D'altronde la penale rilevanza delle false dichiarazioni circa le condizioni di reddito, a prescindere dalla incidenza che esse possano avere sulle relative graduatorie per l'ottenimento dei benefici previsti, discende anche dalla prescrizione sulla obbligatoria osservanza, nella redazione della istanza di ammissione al concorso, delle previsioni di legge sulle autocertificazioni, che accordano rilevanza penale alle dichiarazioni non veritiere in genere (vedi per il principio affermato, sia pure in materia di istanza per ammissione al gratuito patrocinio, Cass., Sez. 5, 24 gennaio 2008, Marino, rv. 239387). Insomma il reato di cui trattasi costituisce un reato di pura condotta, che prescinde dal conseguimento di un eventuale ingiusto profitto, e che in definitiva trova il suo fondamento nel dovere di lealtà del singolo cittadino verso le istituzioni. È, infatti, appena il caso di ricordare che il legislatore ha riconosciuto al cittadino il potere di rilasciare dichiarazioni sostitutive delle certificazioni documentali sia per snellire l'iter burocratico di numerosi procedimenti amministrativi, sia per semplificare i rapporti del cittadino stesso con la Pubblica Amministrazione;
naturalmente i maggiori poteri riconosciuti al cittadino devono trovare un corrispettivo nel dovere di lealtà dello stesso nei confronti delle istituzioni. Anche il secondo motivo è, pertanto, infondato.

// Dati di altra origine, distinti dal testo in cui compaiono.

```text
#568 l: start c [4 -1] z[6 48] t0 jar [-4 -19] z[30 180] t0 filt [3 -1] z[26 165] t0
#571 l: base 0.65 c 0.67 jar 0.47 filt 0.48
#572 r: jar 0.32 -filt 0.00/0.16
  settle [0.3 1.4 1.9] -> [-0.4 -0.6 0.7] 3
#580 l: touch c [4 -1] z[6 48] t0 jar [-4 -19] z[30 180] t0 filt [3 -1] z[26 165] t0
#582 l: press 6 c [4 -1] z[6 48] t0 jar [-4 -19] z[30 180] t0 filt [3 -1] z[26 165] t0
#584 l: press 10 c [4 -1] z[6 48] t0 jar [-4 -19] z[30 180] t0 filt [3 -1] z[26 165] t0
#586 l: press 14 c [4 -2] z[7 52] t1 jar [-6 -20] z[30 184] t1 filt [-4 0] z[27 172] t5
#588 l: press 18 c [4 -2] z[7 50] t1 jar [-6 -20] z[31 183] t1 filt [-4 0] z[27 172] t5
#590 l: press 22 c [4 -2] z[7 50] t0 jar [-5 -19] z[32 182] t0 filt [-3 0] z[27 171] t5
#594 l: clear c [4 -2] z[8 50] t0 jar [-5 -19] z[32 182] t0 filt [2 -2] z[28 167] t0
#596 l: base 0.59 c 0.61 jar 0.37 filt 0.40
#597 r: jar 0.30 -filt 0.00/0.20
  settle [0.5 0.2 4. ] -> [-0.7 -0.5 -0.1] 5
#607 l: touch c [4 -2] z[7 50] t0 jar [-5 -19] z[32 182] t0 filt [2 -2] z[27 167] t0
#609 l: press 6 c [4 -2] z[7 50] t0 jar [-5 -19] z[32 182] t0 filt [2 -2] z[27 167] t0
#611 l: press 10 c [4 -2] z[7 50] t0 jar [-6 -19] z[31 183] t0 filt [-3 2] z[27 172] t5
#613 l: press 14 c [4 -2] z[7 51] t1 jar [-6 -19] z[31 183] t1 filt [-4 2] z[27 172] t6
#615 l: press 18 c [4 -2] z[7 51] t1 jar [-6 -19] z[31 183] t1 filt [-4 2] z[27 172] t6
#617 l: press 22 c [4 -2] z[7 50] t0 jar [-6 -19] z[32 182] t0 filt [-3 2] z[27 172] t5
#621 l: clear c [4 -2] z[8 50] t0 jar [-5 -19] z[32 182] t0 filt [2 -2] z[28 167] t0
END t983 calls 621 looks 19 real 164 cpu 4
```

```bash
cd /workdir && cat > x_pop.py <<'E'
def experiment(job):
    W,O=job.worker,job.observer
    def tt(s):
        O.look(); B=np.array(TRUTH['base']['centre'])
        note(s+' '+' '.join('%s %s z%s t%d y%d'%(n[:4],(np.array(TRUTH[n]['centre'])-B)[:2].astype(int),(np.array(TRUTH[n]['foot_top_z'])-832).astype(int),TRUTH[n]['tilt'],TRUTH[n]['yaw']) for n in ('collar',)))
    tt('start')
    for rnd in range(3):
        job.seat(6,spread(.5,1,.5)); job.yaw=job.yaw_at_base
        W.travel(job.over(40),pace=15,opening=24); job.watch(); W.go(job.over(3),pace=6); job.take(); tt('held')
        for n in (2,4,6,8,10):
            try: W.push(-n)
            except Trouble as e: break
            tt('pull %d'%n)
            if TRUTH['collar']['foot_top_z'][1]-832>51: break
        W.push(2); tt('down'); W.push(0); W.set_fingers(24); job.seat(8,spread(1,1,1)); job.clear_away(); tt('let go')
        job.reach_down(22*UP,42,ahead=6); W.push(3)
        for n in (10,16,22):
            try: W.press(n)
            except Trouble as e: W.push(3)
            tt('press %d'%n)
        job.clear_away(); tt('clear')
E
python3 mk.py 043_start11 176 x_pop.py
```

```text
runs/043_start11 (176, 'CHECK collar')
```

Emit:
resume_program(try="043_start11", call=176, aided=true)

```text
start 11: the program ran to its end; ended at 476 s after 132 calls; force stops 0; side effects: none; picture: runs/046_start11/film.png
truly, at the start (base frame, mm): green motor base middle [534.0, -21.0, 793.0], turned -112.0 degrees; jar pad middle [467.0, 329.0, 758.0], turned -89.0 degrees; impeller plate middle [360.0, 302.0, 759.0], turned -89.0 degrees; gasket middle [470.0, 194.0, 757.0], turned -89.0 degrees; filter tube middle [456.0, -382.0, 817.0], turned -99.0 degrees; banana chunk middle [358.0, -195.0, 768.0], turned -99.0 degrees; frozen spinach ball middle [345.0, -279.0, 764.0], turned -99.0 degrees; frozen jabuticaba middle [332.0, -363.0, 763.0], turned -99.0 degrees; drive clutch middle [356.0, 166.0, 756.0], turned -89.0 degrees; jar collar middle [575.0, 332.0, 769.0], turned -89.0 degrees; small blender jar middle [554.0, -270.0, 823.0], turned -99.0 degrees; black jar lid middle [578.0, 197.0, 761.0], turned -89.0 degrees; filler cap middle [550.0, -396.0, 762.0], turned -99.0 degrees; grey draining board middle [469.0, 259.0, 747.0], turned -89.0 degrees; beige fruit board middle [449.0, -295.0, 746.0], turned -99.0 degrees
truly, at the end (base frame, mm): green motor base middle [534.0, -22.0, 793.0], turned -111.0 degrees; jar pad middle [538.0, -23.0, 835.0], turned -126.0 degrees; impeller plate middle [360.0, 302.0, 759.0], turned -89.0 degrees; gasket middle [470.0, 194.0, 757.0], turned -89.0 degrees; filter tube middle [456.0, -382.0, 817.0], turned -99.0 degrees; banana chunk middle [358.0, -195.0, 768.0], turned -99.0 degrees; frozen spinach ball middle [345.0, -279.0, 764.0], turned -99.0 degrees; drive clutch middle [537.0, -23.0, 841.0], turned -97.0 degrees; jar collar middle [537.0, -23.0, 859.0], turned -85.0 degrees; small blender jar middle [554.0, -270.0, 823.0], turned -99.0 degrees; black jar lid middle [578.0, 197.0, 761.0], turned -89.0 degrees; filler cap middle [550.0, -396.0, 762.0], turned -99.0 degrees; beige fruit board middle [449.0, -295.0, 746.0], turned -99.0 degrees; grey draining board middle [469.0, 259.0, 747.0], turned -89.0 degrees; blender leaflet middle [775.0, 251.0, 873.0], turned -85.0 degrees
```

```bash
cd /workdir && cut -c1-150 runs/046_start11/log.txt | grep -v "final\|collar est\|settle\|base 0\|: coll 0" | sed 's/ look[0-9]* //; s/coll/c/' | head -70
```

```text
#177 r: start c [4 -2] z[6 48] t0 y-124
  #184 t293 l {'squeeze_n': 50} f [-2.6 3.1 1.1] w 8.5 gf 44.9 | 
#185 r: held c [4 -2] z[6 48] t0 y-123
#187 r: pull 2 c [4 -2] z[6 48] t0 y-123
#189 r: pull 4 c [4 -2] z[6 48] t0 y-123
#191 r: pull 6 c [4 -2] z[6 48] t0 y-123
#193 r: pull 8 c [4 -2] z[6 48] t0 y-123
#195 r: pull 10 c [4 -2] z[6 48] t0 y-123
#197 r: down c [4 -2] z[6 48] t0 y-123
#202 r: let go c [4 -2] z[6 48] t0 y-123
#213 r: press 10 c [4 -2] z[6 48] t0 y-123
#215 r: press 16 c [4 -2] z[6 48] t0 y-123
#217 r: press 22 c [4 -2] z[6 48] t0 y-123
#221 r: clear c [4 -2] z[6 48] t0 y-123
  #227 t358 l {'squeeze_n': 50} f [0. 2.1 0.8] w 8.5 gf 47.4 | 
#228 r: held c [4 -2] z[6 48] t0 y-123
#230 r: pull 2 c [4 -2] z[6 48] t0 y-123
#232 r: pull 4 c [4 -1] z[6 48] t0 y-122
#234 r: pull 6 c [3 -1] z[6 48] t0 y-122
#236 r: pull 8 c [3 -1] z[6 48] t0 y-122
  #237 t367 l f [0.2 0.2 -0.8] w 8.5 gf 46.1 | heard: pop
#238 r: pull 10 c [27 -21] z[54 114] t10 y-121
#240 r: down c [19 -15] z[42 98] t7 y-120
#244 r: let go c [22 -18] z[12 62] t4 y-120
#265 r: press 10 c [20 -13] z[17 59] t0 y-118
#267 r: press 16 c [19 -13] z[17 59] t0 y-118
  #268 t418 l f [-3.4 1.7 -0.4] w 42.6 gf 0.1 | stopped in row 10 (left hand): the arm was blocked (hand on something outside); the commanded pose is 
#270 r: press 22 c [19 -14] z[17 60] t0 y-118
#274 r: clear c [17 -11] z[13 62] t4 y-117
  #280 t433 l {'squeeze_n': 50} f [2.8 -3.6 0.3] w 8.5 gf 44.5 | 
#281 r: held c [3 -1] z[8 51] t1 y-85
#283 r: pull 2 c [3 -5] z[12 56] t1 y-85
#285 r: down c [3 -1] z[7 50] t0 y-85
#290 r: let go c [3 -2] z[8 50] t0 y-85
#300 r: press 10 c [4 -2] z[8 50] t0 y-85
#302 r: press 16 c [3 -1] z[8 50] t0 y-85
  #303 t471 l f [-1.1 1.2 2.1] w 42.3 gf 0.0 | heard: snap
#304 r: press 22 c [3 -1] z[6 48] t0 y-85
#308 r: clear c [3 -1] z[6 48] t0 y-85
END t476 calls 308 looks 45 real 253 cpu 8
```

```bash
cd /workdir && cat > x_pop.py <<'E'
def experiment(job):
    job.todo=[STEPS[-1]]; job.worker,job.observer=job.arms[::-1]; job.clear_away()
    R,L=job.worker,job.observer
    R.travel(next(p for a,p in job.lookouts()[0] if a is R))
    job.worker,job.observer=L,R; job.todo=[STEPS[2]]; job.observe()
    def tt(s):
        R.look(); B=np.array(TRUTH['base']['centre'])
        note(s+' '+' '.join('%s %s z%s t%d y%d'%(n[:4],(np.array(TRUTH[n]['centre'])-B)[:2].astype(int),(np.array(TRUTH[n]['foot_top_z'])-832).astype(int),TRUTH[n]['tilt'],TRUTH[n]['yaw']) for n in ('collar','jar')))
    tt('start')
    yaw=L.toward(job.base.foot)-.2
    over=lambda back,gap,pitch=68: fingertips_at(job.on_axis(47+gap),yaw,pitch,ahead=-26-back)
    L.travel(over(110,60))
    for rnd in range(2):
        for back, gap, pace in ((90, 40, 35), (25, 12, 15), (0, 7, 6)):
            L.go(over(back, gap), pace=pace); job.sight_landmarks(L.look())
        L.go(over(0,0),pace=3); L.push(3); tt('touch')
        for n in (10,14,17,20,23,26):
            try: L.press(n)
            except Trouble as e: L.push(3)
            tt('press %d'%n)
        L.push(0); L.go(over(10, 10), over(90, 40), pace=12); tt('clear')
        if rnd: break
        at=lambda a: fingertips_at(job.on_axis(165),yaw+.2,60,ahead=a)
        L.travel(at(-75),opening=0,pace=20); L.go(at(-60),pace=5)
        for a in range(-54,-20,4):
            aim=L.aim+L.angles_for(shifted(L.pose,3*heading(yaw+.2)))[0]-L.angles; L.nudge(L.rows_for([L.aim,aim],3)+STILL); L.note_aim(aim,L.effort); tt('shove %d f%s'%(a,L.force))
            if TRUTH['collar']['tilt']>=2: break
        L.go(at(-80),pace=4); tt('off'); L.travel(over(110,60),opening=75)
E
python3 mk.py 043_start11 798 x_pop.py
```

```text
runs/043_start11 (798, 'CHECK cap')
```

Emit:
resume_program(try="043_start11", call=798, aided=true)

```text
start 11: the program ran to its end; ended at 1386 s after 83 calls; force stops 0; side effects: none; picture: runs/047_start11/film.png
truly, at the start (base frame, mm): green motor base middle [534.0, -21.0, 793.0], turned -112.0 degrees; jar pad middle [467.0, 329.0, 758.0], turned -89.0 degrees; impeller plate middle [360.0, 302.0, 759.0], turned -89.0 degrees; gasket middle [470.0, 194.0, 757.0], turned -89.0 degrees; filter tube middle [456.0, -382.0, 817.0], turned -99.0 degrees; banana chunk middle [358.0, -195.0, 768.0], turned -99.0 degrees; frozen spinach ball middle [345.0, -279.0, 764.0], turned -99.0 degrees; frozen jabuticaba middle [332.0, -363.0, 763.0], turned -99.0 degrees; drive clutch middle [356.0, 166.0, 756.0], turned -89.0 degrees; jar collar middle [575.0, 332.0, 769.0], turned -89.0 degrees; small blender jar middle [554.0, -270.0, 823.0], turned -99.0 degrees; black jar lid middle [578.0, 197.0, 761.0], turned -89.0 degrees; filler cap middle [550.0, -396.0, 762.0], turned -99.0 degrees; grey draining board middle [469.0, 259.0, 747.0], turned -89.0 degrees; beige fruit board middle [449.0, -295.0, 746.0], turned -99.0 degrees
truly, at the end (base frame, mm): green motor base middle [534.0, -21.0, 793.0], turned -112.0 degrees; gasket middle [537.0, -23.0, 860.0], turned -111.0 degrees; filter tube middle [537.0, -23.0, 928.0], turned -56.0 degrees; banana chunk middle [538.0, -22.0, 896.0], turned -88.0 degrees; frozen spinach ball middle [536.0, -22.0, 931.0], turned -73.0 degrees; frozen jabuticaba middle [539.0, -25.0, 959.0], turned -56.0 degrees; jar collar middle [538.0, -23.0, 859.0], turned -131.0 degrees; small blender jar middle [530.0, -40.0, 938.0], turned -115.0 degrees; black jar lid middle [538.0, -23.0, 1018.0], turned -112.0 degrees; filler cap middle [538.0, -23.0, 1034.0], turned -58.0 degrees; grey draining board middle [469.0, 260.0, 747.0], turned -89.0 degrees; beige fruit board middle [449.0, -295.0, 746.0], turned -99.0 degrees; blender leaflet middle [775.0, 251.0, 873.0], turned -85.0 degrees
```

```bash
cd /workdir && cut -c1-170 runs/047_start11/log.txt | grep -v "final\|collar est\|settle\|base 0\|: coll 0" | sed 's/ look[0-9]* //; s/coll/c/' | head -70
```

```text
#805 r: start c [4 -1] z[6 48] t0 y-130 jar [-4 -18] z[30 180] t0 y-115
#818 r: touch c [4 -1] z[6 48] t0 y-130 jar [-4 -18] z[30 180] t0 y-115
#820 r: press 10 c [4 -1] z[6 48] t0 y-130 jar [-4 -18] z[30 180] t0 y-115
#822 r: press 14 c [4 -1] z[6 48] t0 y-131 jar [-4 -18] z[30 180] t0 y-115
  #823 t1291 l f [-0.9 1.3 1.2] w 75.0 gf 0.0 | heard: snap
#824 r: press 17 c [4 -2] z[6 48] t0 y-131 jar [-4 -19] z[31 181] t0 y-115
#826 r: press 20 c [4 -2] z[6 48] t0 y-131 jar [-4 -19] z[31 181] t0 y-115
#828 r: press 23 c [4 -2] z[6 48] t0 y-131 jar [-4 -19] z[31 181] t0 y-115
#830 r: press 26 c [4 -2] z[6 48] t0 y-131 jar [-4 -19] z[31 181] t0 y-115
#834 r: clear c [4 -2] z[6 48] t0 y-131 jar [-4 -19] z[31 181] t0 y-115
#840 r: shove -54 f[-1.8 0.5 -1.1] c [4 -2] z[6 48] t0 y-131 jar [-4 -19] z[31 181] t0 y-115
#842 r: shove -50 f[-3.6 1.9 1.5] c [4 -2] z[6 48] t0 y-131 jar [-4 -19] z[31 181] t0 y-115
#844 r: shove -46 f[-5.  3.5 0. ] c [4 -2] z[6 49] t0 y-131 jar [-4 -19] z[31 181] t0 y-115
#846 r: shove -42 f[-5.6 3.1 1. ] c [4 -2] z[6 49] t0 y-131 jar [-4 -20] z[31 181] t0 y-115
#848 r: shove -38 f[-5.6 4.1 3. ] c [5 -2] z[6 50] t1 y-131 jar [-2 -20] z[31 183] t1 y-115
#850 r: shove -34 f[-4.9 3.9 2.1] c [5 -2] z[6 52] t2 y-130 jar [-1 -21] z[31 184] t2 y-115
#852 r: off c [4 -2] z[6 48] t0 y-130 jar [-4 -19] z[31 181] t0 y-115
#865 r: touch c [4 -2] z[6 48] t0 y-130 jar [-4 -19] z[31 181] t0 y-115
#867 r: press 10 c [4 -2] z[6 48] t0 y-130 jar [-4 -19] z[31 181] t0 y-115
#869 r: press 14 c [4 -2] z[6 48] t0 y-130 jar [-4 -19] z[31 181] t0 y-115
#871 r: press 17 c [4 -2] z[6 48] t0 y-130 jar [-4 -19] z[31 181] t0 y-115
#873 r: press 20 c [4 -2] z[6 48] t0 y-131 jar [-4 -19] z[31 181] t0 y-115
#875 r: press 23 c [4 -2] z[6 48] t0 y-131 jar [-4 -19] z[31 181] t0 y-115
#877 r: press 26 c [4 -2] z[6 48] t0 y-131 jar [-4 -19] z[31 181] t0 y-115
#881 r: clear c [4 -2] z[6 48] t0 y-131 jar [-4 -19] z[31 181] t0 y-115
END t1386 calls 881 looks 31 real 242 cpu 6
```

È appena il caso di notare che la richiesta del Procuratore Generale non può trovare accoglimento perché vi è stata una sospensione della prescrizione pari a mesi cinque e giorni tre nel corso del dibattimento di secondo grado, cosicché il termine prescrizionale decorrerà soltanto il 3 luglio 2010.
Per le ragioni indicate il ricorso deve essere rigettato ed il ricorrente condannato a pagare le spese del procedimento.
P.Q.M.
La Corte rigetta il ricorso e condanna il ricorrente a pagare le spese del procedimento.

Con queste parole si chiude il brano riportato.